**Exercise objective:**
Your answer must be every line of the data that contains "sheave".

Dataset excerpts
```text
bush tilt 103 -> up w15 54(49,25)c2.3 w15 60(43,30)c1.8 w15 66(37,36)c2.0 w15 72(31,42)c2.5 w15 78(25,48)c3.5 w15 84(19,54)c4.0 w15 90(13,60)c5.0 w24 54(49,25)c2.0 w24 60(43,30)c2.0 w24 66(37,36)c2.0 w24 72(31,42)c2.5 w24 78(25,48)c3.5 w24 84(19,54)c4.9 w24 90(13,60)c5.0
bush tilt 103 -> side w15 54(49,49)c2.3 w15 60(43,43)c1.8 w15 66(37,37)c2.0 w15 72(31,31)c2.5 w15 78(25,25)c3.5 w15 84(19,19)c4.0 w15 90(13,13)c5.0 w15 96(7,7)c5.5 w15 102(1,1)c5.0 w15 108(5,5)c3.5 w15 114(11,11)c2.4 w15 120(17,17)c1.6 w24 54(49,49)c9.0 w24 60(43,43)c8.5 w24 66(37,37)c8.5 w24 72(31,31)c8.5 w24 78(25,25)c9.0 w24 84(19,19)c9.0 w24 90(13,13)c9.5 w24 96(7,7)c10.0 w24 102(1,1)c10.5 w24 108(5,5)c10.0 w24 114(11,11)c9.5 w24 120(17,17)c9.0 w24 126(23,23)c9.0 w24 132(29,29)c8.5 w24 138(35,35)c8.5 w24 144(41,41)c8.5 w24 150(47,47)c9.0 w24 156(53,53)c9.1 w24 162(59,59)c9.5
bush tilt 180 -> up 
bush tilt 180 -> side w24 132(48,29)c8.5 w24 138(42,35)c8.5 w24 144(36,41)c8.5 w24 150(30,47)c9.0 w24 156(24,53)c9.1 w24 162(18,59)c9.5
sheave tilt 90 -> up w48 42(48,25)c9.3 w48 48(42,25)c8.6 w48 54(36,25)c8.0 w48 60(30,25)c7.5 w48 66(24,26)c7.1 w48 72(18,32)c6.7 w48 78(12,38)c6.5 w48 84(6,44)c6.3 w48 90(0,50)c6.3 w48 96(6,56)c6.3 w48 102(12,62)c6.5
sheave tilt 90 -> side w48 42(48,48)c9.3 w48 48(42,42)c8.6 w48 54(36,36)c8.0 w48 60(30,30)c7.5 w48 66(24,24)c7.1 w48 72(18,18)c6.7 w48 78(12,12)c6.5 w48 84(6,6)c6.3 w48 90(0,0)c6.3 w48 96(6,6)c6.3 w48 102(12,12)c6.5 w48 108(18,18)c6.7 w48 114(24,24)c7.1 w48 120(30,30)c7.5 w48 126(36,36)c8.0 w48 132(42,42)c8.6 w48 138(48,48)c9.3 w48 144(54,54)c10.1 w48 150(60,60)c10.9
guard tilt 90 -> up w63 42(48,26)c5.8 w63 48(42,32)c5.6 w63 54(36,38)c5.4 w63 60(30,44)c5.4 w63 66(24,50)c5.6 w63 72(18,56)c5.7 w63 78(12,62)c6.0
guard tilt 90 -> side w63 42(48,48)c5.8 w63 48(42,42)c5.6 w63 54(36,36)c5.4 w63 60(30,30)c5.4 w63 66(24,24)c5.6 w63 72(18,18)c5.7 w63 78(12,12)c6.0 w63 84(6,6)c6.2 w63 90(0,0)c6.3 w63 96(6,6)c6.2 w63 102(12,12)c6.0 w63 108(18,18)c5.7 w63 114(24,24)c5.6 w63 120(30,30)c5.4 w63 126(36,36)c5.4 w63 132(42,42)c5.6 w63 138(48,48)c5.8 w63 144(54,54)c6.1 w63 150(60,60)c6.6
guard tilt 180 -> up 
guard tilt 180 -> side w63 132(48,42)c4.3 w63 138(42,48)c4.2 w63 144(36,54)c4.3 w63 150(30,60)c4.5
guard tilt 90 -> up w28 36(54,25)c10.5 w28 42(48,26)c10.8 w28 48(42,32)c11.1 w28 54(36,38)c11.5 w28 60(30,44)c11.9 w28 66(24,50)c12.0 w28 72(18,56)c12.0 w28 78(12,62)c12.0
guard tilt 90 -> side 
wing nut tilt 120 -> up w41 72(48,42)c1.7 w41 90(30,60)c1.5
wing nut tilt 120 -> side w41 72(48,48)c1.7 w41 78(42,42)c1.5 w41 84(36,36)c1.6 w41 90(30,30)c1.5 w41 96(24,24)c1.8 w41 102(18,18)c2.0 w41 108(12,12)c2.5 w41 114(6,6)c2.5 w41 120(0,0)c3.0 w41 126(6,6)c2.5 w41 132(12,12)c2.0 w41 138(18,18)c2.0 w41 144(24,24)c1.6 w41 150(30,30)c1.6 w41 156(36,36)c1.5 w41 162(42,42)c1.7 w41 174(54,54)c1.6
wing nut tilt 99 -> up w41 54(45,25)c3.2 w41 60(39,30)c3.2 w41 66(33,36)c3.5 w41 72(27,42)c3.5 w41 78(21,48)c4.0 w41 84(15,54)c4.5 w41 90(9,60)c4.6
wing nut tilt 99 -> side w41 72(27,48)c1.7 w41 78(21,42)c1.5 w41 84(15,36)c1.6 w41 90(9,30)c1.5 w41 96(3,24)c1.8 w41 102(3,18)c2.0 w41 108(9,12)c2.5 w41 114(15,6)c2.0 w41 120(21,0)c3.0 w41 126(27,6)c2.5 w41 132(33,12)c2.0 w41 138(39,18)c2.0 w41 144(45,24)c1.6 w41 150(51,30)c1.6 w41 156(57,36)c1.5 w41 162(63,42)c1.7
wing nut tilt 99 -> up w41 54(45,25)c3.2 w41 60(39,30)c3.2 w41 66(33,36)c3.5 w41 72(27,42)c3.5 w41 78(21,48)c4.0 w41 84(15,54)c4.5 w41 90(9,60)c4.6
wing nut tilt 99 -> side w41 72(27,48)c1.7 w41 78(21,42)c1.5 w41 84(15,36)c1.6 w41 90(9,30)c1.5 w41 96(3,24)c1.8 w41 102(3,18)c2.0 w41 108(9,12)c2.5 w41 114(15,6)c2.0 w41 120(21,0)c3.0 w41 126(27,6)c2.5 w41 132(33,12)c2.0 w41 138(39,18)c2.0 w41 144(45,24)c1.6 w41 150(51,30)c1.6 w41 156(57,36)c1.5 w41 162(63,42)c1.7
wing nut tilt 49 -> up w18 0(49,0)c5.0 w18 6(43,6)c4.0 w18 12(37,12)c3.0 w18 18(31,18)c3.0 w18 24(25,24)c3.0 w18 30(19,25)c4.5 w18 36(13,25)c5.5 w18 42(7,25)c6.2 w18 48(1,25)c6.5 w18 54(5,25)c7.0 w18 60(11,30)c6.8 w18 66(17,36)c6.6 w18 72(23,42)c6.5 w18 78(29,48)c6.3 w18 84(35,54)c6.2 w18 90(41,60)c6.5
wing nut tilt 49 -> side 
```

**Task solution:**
sheave tilt 90 -> up w48 42(48,25)c9.3 w48 48(42,25)c8.6 w48 54(36,25)c8.0 w48 60(30,25)c7.5 w48 66(24,26)c7.1 w48 72(18,32)c6.7 w48 78(12,38)c6.5 w48 84(6,44)c6.3 w48 90(0,50)c6.3 w48 96(6,56)c6.3 w48 102(12,62)c6.5
sheave tilt 90 -> side w48 42(48,48)c9.3 w48 48(42,42)c8.6 w48 54(36,36)c8.0 w48 60(30,30)c7.5 w48 66(24,24)c7.1 w48 72(18,18)c6.7 w48 78(12,12)c6.5 w48 84(6,6)c6.3 w48 90(0,0)c6.3 w48 96(6,6)c6.3 w48 102(12,12)c6.5 w48 108(18,18)c6.7 w48 114(24,24)c7.1 w48 120(30,30)c7.5 w48 126(36,36)c8.0 w48 132(42,42)c8.6 w48 138(48,48)c9.3 w48 144(54,54)c10.1 w48 150(60,60)c10.9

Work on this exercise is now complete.